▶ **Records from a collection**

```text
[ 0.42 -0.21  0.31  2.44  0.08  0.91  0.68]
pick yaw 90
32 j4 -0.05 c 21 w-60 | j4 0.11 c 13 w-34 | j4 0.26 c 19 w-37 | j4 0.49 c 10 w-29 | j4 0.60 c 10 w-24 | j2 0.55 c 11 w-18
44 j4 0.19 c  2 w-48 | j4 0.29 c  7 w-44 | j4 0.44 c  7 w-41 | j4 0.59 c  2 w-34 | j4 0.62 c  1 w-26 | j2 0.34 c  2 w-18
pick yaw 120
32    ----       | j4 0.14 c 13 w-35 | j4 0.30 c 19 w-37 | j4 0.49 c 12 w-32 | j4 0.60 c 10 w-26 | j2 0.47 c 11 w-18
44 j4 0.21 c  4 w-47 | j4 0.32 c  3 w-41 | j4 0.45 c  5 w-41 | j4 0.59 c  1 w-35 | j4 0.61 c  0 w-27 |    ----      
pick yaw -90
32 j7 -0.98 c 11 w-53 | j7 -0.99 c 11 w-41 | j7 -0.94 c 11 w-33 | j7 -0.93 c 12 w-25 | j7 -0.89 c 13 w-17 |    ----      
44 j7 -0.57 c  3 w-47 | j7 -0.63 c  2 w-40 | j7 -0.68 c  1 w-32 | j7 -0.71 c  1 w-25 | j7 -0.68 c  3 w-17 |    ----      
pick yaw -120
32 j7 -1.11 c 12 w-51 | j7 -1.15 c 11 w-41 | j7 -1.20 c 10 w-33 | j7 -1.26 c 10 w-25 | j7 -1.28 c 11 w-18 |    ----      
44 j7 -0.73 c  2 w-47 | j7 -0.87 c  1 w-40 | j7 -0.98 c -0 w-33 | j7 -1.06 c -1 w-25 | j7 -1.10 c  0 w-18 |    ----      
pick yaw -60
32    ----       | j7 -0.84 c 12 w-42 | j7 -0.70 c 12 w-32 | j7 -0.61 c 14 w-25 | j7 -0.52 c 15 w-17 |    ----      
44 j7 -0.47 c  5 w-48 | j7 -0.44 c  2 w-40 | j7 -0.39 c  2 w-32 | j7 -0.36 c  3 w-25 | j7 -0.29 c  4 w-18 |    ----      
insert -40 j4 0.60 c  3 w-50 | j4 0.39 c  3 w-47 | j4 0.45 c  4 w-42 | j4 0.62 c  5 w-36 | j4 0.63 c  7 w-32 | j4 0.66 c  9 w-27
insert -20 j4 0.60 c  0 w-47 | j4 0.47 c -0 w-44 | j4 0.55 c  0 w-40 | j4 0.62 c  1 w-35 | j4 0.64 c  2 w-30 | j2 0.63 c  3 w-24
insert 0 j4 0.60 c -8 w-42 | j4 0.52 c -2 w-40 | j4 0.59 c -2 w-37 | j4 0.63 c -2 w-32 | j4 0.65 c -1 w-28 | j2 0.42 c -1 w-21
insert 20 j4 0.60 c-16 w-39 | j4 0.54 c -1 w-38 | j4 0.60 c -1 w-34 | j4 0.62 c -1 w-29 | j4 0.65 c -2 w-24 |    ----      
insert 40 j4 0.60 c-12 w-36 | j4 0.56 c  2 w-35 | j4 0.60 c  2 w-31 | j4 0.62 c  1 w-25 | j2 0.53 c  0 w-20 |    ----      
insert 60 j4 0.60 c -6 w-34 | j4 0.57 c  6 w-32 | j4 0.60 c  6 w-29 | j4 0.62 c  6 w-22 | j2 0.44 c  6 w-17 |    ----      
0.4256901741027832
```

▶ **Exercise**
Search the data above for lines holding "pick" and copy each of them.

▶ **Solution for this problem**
pick yaw 90
pick yaw 120
pick yaw -90
pick yaw -120
pick yaw -60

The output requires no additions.